JERUSALEM – Many of Yemen’s Jews fled their homes last weekend after receiving death threats from Islamic militants accusing the country’s tiny Jewish community of serving as agents for “global Zionism.”
About 45 Jews left their village in Sa’ada county in Yemen after Dawoud Yousuf Mousa, one of the heads of the local Jewish community, was warned on Jan.10 that if the Jews don’t leave within 10 days they would be exposed to killings, abductions and looting.
Four masked militants approached Mousa and delivered a letter to him warning that the Jewish community had been under Islamic surveillance.
“After accurate surveillance over the Jews residing in Al Haid, it has become clear to us that they were doing things which serve mainly global Zionism, which seeks to corrupt the people and distance them from their principles, their values, their morals, and their religion,” the letter stated.
“Islam calls upon us to fight against the disseminators of decay,” the letter said.
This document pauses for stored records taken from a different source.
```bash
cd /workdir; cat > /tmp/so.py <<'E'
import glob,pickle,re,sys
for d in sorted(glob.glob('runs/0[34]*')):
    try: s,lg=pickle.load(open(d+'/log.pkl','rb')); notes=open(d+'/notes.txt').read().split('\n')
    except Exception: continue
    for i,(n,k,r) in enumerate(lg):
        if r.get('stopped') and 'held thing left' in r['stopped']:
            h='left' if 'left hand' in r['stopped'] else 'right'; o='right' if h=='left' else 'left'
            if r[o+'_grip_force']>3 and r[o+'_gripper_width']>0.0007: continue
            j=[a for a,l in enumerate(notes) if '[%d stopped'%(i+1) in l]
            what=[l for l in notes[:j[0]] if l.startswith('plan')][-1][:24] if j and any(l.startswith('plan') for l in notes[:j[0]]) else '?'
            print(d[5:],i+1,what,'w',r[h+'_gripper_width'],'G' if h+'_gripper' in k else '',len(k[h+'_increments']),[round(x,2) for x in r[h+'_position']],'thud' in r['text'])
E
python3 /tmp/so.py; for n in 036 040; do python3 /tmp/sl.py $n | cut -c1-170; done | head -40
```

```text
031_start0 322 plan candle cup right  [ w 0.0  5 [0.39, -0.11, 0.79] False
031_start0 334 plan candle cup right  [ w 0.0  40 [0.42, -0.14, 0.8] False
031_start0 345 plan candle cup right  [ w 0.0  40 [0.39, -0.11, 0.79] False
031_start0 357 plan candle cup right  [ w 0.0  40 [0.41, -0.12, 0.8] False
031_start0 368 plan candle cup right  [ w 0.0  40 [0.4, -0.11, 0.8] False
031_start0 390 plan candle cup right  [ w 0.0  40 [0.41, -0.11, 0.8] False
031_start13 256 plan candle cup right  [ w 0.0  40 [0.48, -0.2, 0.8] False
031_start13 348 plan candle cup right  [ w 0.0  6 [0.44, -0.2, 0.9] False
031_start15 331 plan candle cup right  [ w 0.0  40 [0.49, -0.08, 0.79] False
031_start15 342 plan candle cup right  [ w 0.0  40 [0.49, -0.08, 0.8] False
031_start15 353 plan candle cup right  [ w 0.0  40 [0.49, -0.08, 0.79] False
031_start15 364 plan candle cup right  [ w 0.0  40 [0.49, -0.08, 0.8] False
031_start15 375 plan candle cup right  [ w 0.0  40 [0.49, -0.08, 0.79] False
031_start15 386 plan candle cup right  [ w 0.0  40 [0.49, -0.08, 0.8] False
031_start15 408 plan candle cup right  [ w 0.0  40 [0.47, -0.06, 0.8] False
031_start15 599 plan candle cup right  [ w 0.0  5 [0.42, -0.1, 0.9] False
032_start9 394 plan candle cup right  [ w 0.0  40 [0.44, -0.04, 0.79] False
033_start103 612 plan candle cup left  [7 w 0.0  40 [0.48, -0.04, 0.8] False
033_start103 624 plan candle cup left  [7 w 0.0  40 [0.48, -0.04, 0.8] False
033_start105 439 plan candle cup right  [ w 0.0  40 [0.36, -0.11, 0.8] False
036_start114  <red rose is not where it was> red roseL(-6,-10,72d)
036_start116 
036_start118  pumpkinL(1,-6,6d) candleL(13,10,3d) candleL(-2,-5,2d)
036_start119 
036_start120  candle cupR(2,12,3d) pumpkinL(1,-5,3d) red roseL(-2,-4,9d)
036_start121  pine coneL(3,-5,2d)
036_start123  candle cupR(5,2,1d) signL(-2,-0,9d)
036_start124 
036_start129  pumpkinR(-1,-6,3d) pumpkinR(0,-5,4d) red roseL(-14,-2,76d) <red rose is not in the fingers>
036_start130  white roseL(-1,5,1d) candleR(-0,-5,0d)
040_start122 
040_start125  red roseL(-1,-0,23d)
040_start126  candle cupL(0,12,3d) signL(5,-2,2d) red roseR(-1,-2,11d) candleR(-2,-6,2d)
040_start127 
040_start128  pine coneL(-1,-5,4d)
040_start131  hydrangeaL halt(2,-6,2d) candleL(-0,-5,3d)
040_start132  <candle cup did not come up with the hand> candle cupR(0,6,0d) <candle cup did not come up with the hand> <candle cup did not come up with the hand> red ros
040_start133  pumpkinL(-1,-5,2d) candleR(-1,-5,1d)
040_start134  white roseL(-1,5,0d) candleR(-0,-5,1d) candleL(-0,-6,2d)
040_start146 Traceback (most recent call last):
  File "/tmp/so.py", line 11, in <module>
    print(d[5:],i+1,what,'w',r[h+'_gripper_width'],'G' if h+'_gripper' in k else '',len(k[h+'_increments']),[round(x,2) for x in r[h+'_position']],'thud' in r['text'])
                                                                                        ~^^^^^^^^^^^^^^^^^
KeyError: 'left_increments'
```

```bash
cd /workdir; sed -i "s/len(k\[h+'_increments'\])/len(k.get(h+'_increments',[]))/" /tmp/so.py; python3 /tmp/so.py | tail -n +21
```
The threats have been attributed to disciples of Shi’ite religious leader Hossein Bader a-Din al-Khouty.
Mousa reportedly told local authorities that the militants told him if the Jews don’t flee within 10 days “the Jewish community would bear the consequences.”
According to a recent Yemeni immigrant to Israel with contacts in Sa’ada, the Jewish community there received another letter Friday warning, “whoever remains at his home, will be killed or his children will be taken away.”
Sa’ada’s Jewish community, which had lived in the village for generations, was forced to evacuate their homes and leave some of their possessions with local sheiks.
The displaced Jews are staying at a hotel in the center of Sa’ada, where they have been petitioning local authorities for protection. The Yemen Jews say the government has refused to offer assistance other than to temporarily pay for the hotel stays.
The Jews reportedly spoke of long-term Muslim intimidation and of having to pay special taxes because they were Jewish.
The Jewish community in Yemen consists of several hundred people. According to recent immigrants to Israel, the Yemeni Jews don’t want to leave their country.
Most of Yemen’s Jews were evacuated to Israel in Operation Magic Carpet, a series of semi-secret airlifts between June 1949 and September 1950 that brought 45,000 to the Jewish state with the assistance of Britain and the U.S.
A smaller, continuous migration was allowed to continue until 1962, when a civil war in Yemen put an abrupt halt to any further Jewish exodus. Several thousand Jews remained.
Then in the early 1990’s, after years of petitioning by a group led by Hayim Tawil, a professor at Yeshiva University, most of the rest of Yemen’s Jews were brought to Israel, except the few hundred who decided to stay in Yemen.